The U.S. military is repositioning its forces near North Africa as the United States and its allies impose sanctions on Libya and consider whether to impose a no-fly zone over the country, where a resistance army is building against dictator Muammar al-Qaddafi. 

Fox News has learned that the aircraft carrier USS Enterprise -- which was previously positioned off the coast of Somalia, where it was stationed to respond to a pirate hijacking -- has turned around and moved to the mouth of the Suez Canal in the Red Sea, heading in the direction of Libya -- with 15 detained pirates on board. 

Pentagon spokesman Col. Dave Lapan said the military is "repositioning" forces to be ready to assist in Libya. Most likely, U.S. forces would be asked to provide humanitarian relief, though no decision has been made and the State Department has not yet made a request to the military, Lapan said. 

Lapan added that no decision has been made regarding a no-fly zone as international pressure builds for Qaddafi to step down and end the violence in his country. A no-fly zone would require NATO support. 

A senior Obama administration official downplayed an article Monday in The New York Times that detailed behind-the-scenes talks among U.S., European and NATO officials about the possibility of flight restrictions over Libya. But the official acknowledged the scenario was being discussed. 

"This is no different than what's been said repeatedly at briefings. It's an idea that is on the table and under consideration," the official said. 

Secretary of State Hillary Clinton was in Geneva Monday to press European allies to take action against Libya. After the Obama administration announced unilateral sanctions against Libya Friday, the U.N. Security Council approved its own sanctions Saturday followed by the European Union on Monday.

Clinton said as far as allied action is concerned, "nothing is off the table so long as the Libyan government continues to threaten and kill Libyan citizens." 

One European Union official reportedly said negotiations were being conducted over the possibility of a no-fly zone. 

That was a scenario strongly backed by Sen. John McCain, R-Ariz., on Sunday. The former Republican presidential nominee, speaking on NBC's "Meet the Press," said he was not ready to endorse sending ground forces in but that flight restrictions would send a "very strong signal." He suggested the action could have saved lives if imposed earlier. 

"They would have stopped flying if that had been imposed. They're using air power and helicopters to continue these massacres," McCain said. 

Sen. Joe Lieberman, I-Conn., who is frequently aligned with McCain, also said "the world has to do more." 

"I begin with the imposition of a no-fly zone so that Qaddafi can't be attacking his own people from the air or flying in more mercenaries," he said on CNN's "State of the Union," adding that the United States should recognize the opposition "provisional government" as the official government of Libya. 

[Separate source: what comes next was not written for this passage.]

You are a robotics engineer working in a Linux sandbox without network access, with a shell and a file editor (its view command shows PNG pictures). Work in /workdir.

"We ... ought to give that government certainly humanitarian assistance and military arms, not to go in on the ground ourselves but to give them the wherewithal to fight on behalf of the people of Libya against a really cruel dictator," he said. 

Obama plans to meet Monday with U.N. Secretary-General Ban Ki-moon. 

The Times reported that no decision had been reached with regard to a no-fly zone, though it was under discussion. One official told the newspaper the U.N. Security Council would need to debate the issue further and is unlikely to act unless state-sponsored violence in Libya increases significantly.